This defines what I call anchoring motivations. Specifically, waste-pickers usually anchor themselves in the idea of taking care of their offspring. Sometimes, this idea is understood in terms of taking care of them directly (i. e., feeding or taking care of the sick), others indirectly (i.e., “my family/child is the reason why I work”). Moreover, this motive gives recyclers enough confidence to keep going on (that is, trusting the imperfect support system they have built for themselves). Recyclers in the three empirical support system types identified show anchoring of motivations. This applies even to the last one, the so-called failed team: “I neglected my work and I come back now after a while… I always celebrated a birthday for all my kids. . .  So, now that Christmas’ coming, I am fully into work to give him a good Christmas.”

Anchoring motivations is present in people of all ages (showing in a different form in those people who don’t have children) and in both sexes. It is present in those who collect and those who care, and in recyclers with less and more demanding tasks alike. Apparently, if caring of another family member who’s not a child is a priority, the offspring is still the motivation. It can be argued that it even creates the original need of many parents to help their grown-up children.

This universality gives this behavior a norm-like nature, and the external compliance to the norm seems to be an indicative of social desirability for recyclers. If those strong enough to provide decide not to work hard while their family face poverty or hunger, they face sanctions, like family conflicts that start around demands from fathers to jobless sons. And, on the contrary, if families center around the caring of children, even when they don’t have the economic or human resources to do so, they receive the help of other members in the family or even community members.

Furthermore, recyclers and recycler families (though this is a strictly individual behavior) use anchoring motivations to socially distinguish themselves. Interviewees mentioned a wide range of objectives: to move to an apartment to give comfort for their children, to buy Christmas presents for a child, to save money and go visit a far-away daughter, not to involve kids in the hardest work tasks to let them study, etc. Note that every one of these desires potentially informs different actions of money earning, saving, and spending, and that making money by urban waste-picking is a hard and even dangerous job.

Resolving pains

While focusing in family economy, support systems create non-economic consequences in families, like the concern for child-abuse and conflicts between helper and helped families. Recycler families are not far from constantly generated pain. Resolving pains appeared rapidly at the open coding stage, first conceptualized as “enduring” and “making others put up the suffering.” One interviewee saw this as an individual experience (“each one carries their own pains”). While this is true, pain seems to require the existence of trustable support systems to be relieved. However, the only stable property of support systems is the individual anchoring of motivations. Thus, it seems very likely that the pain at a family level remains invisible until some or various family members make it evident.
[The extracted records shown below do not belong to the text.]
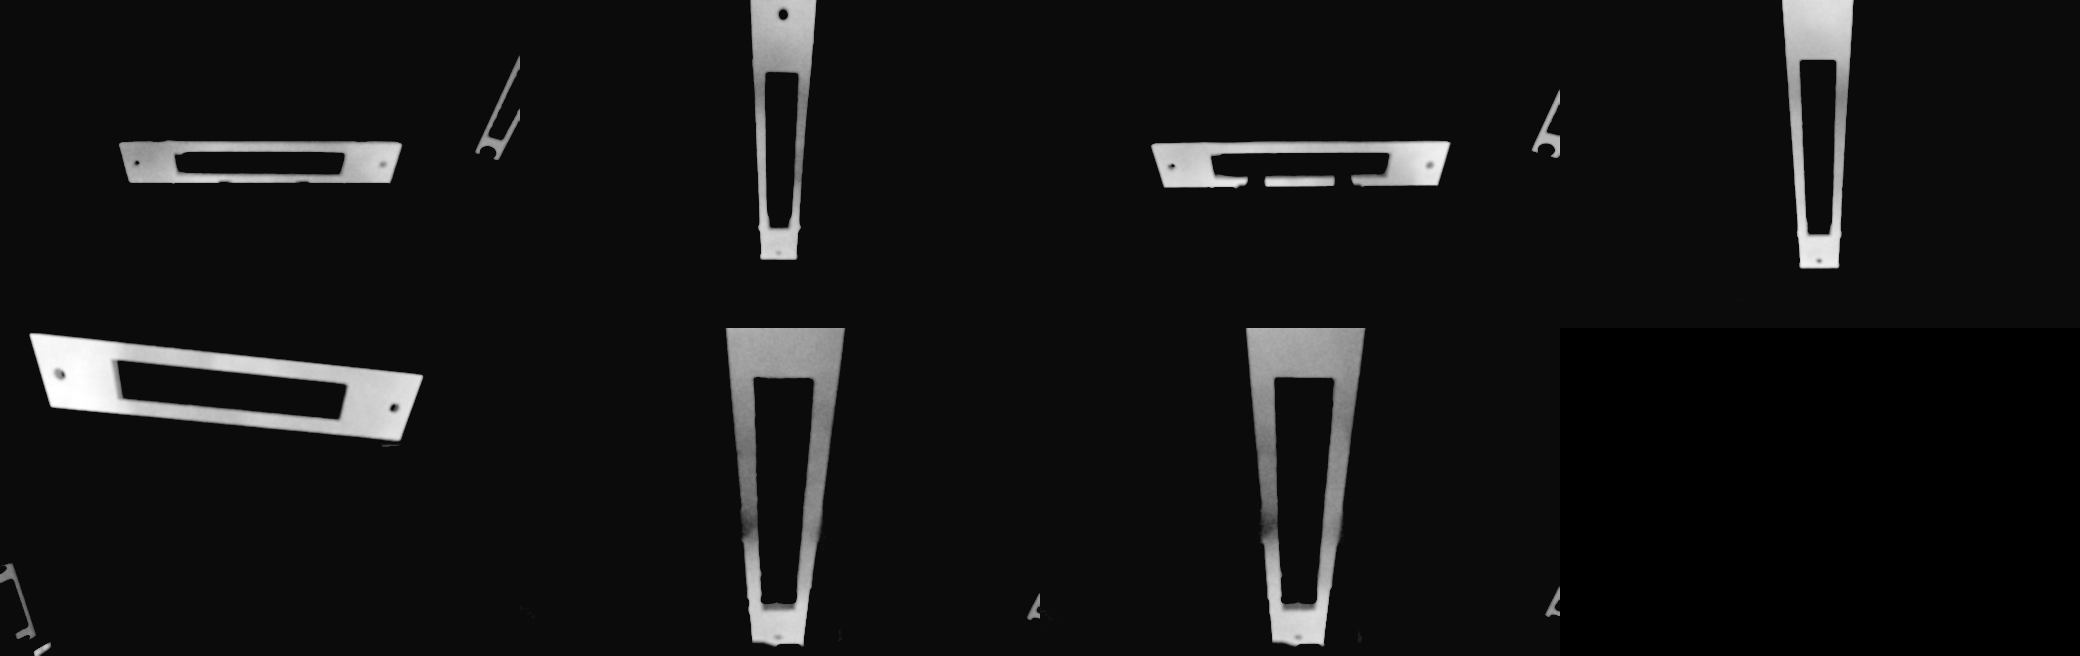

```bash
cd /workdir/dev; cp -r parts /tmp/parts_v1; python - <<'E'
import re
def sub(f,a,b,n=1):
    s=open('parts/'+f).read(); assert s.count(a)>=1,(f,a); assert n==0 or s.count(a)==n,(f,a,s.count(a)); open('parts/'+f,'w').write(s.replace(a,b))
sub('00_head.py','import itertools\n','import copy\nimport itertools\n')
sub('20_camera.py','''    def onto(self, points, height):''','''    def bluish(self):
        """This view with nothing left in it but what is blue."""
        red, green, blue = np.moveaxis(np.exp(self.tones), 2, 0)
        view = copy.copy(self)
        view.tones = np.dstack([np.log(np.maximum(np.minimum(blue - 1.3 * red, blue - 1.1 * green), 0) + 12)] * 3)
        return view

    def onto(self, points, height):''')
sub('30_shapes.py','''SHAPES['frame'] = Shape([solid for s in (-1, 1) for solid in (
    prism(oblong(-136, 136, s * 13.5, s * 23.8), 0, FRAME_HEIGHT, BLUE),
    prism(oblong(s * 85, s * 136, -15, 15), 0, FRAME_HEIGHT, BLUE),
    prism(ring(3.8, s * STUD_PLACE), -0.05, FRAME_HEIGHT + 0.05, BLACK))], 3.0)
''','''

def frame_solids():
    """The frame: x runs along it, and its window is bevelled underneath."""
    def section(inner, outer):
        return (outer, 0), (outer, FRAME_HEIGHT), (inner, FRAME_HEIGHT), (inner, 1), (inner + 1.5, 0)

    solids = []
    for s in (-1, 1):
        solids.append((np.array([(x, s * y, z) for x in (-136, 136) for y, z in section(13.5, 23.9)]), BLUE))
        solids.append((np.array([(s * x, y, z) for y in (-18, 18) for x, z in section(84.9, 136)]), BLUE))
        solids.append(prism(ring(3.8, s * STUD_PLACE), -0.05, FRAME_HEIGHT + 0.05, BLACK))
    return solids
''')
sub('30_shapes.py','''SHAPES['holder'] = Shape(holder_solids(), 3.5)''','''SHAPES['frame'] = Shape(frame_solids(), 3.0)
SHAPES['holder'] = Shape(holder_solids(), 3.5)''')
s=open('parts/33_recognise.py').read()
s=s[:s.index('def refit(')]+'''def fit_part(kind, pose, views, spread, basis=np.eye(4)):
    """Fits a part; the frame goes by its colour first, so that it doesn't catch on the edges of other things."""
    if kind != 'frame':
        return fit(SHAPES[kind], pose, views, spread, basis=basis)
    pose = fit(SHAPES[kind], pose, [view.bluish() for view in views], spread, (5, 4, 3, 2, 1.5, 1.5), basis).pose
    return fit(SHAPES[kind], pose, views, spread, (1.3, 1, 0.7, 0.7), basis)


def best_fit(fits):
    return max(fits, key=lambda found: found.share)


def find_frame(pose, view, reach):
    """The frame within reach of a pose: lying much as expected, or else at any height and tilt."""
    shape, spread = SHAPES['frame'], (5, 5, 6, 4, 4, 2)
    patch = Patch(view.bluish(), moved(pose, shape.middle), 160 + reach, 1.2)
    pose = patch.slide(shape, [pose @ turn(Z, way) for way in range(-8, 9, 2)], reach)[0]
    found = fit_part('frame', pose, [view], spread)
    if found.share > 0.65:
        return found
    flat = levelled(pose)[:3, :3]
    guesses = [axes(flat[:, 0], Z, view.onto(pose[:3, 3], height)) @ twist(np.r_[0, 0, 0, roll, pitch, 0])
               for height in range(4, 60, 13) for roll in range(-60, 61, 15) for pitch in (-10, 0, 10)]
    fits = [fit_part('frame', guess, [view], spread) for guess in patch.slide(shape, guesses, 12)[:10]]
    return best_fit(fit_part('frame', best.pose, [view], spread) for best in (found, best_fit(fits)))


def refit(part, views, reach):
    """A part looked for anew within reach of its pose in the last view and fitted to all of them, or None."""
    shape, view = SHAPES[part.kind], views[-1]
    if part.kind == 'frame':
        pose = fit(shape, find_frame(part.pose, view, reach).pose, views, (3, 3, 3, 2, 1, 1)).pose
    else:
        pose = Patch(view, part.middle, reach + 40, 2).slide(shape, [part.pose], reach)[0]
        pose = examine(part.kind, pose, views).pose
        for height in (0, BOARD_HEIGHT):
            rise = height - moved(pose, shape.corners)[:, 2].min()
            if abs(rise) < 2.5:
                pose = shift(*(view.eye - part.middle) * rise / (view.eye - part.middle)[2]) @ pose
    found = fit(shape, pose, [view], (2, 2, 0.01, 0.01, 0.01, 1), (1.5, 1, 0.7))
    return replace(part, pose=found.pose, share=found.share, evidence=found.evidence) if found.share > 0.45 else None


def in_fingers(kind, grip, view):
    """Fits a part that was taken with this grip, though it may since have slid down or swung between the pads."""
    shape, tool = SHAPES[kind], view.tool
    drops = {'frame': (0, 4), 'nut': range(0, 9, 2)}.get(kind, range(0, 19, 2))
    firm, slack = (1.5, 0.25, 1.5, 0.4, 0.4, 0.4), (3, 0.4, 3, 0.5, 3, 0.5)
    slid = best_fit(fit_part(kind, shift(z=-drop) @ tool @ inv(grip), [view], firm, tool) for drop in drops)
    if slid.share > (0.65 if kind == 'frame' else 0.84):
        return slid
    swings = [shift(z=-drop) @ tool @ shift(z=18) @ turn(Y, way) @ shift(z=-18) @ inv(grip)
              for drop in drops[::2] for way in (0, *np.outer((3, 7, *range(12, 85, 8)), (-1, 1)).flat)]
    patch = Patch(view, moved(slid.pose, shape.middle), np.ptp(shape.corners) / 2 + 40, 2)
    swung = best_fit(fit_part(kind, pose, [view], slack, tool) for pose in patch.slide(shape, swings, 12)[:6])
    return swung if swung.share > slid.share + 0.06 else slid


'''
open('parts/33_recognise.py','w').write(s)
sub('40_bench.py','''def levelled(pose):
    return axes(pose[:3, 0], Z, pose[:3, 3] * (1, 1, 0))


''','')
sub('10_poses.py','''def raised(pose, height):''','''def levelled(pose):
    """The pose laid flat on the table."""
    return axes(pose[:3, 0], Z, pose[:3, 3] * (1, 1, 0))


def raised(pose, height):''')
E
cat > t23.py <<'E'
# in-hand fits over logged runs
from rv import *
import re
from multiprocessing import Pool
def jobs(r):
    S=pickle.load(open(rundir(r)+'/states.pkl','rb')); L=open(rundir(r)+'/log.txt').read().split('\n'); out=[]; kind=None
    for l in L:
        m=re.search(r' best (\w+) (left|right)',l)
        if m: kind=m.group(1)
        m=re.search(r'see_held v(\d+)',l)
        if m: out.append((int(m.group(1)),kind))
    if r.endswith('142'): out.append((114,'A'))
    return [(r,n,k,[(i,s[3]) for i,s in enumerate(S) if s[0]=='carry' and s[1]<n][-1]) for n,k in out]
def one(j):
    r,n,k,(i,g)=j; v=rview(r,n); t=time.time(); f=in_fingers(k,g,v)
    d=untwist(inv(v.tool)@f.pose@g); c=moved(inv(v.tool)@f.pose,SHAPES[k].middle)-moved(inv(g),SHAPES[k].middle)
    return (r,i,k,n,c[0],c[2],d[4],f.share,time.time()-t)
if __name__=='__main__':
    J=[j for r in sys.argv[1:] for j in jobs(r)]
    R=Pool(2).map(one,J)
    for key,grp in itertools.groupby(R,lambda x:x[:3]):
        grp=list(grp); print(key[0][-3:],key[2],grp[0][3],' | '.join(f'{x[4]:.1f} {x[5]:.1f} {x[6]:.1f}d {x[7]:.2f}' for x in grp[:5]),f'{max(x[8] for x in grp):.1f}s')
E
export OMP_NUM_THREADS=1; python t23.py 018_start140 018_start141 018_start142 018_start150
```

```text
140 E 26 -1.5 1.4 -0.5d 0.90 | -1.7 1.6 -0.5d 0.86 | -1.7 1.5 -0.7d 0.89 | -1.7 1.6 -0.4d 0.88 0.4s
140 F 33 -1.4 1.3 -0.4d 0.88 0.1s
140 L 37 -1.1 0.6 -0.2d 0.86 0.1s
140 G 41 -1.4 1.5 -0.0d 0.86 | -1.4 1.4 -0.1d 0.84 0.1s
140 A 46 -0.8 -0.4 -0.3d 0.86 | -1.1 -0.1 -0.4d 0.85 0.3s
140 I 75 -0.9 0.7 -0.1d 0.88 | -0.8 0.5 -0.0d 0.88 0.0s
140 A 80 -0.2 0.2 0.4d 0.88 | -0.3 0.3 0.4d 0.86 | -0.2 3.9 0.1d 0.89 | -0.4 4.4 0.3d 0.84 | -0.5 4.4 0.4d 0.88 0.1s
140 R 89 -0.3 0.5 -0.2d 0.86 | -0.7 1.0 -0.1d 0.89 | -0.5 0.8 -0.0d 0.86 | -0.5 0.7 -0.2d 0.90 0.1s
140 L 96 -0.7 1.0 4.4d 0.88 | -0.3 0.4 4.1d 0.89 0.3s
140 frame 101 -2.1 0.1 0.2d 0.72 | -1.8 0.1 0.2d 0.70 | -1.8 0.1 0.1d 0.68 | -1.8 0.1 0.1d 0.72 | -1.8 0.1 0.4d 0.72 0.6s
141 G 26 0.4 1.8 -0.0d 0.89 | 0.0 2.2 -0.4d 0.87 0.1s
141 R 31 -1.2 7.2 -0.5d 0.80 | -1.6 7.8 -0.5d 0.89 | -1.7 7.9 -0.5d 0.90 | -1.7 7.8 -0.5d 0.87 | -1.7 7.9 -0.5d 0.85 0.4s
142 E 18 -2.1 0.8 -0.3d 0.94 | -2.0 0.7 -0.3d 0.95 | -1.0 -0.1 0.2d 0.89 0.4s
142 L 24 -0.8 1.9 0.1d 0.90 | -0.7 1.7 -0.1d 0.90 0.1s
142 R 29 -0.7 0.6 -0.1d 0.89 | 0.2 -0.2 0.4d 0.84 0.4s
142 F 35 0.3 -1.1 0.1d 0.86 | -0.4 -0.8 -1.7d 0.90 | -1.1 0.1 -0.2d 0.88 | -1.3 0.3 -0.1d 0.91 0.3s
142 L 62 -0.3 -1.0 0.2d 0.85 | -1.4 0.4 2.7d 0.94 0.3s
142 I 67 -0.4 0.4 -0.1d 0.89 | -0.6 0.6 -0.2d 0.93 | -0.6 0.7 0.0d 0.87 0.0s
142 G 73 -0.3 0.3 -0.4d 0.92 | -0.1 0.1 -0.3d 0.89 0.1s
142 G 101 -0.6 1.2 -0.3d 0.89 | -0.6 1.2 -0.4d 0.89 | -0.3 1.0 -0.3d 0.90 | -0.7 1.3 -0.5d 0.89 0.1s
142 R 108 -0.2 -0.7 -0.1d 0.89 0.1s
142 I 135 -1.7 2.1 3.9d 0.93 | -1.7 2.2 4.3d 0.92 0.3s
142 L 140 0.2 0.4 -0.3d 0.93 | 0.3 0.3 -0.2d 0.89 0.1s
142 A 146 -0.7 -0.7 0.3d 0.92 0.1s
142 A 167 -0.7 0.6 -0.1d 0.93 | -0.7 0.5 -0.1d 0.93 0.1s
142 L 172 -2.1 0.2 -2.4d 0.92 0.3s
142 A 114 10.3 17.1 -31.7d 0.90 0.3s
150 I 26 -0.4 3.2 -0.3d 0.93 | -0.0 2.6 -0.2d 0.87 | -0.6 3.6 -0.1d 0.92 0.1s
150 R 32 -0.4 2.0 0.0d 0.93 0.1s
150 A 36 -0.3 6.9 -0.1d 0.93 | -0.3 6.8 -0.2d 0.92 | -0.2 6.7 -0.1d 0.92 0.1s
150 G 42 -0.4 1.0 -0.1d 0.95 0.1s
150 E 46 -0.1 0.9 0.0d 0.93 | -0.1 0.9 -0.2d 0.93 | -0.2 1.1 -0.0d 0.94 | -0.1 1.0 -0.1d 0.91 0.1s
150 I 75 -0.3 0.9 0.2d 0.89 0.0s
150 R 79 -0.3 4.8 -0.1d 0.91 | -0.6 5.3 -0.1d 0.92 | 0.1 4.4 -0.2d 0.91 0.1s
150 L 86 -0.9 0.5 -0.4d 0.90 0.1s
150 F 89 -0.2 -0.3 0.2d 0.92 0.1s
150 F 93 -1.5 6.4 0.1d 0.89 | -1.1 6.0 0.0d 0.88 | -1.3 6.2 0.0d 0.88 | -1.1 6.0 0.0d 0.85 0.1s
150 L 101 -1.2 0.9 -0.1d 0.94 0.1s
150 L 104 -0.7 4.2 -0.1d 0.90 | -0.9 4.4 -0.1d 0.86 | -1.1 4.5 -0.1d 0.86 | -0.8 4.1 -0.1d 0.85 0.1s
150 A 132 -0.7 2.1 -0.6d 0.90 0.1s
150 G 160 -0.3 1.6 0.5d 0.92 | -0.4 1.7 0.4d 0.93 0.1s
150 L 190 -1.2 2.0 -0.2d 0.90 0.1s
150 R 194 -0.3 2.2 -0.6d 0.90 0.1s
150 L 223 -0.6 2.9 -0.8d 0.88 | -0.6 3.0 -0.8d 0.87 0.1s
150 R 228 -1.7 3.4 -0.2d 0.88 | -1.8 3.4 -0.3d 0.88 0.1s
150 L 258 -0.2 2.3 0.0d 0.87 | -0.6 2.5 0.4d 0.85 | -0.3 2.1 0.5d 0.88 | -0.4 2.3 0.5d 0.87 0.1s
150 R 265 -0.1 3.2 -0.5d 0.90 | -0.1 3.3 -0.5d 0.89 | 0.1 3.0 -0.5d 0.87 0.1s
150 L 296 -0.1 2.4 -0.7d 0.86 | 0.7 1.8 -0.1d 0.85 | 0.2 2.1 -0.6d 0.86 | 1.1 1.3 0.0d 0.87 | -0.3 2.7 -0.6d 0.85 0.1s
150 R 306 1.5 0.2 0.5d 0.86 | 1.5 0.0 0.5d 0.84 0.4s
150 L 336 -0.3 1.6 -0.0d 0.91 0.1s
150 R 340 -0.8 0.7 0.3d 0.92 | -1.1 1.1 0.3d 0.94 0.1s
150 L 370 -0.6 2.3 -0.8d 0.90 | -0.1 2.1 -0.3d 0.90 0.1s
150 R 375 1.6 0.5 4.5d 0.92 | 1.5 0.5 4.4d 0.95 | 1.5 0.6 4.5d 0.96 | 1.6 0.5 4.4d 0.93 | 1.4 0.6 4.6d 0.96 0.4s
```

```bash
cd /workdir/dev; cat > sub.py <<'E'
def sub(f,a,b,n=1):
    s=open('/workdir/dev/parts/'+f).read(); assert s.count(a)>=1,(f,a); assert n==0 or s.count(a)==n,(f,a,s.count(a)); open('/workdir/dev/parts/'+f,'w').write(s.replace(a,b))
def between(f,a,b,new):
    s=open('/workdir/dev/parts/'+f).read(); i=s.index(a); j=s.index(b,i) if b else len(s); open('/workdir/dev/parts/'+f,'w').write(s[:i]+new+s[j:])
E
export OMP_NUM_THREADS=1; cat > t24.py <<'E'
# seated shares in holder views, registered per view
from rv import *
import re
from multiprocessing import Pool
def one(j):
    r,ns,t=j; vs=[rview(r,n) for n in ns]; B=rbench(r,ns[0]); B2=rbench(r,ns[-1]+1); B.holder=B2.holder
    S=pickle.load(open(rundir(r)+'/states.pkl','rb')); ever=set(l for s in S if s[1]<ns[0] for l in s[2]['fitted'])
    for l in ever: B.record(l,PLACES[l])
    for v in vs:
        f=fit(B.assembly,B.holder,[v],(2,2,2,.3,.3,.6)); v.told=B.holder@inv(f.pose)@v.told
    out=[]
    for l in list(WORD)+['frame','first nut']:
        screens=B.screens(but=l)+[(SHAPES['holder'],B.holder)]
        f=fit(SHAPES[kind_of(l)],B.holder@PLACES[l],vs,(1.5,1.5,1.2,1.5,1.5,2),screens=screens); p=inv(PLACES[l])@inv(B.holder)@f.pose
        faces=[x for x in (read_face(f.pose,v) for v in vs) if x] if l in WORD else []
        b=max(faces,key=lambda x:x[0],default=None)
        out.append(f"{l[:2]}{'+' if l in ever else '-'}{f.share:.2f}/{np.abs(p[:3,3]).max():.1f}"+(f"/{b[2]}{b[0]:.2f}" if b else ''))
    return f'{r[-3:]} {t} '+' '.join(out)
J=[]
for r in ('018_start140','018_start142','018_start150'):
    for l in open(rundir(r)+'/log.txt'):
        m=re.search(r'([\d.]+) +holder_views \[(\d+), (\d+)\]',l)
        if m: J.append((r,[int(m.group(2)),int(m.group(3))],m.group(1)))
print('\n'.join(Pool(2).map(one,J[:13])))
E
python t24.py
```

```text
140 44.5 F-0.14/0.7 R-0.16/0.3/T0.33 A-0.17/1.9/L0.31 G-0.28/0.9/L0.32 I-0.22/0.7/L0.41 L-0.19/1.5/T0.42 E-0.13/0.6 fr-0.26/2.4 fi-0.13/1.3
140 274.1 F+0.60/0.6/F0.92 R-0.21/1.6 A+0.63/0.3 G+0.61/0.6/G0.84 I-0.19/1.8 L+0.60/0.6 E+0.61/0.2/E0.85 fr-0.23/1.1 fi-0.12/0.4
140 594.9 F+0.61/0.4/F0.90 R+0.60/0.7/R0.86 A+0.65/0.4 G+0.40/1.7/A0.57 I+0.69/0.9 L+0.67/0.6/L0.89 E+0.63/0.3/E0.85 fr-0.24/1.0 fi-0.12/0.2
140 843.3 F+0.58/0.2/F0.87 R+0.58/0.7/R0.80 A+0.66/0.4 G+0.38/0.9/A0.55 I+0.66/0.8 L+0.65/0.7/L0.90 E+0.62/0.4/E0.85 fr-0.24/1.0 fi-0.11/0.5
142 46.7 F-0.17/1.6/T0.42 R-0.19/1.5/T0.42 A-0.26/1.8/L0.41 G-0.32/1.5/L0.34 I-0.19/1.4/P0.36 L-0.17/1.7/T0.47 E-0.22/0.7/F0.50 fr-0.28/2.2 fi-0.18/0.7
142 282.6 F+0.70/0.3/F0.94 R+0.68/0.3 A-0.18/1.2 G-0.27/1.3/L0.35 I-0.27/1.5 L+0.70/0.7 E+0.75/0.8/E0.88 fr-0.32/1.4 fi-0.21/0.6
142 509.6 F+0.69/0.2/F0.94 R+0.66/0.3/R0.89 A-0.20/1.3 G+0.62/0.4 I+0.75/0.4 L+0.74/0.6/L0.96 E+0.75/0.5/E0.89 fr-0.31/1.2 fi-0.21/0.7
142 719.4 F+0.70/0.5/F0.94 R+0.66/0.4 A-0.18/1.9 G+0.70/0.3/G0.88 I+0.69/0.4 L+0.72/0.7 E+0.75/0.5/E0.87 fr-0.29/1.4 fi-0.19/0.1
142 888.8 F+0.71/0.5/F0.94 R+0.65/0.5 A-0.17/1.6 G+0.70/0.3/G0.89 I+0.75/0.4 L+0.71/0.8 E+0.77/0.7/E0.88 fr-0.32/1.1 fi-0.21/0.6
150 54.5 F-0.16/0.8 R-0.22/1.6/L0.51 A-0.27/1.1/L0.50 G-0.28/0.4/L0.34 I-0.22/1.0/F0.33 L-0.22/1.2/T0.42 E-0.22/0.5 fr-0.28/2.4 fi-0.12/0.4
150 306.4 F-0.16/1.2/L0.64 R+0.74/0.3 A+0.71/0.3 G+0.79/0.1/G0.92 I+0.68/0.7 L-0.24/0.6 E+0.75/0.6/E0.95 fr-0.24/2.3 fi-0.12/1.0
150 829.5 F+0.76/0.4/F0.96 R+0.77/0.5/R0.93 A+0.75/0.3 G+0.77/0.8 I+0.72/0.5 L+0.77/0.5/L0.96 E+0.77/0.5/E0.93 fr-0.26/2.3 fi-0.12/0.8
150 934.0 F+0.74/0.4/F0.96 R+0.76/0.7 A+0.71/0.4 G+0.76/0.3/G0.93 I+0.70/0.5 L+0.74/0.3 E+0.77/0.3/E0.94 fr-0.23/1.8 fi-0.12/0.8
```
I propose that resolving pains and managing support systems are the two sides of the coin of close relationship resourcing. All families tolerate some degree of pain. From the available data, it is possible to see that families at different levels of pain correlate with the effectiveness of their support systems. In other words, the variability in the different forms of pain seems to be explained by the different levels of effectiveness of adjusting support systems (as shown, e. g., by the “good,” “imbalanced,” and “failed” team types). Imbalanced systems and families with unfulfilled necessities usually experience family conflicts and violence. And the major part of families doesn’t make “good” systems.

Resolving pains indicates two distinct codes that relate to specific system adjusting strategies: tolerating dependency and negotiating against deviance. The first accounts for the tension of co-dependence and setting limits within and between families. Alternatively, negotiating deviance indicates the switching of certain social norms regarding work and family life during the family mobility process. In both cases, there are pain accumulation and releasing moments, but they are better resolved in the second one.

While tolerating dependency refers to the everyday tension in recycler families, negotiating against deviance accounts for a rather long-term change. Thus, it is normal to see one as a more adequately resolving pattern. But this is not the case. In fact, the patterns of creating and suffering pain unites both concepts, and recyclers try to resolve all pain as part of their survival process. In other words, resolving pains is never a perfectly accomplished cycle.

Tolerating dependency

Recycler form dependency bonds to be able to survive, both with trash and other family members. Through tolerating boundaries, recyclers manage the daily pain generated by the work tasks, encouraged by their anchored motivations. This toleration softens the suffering, while making the family receive some of it, but they are always inconclusive, because they still let pain to be generated.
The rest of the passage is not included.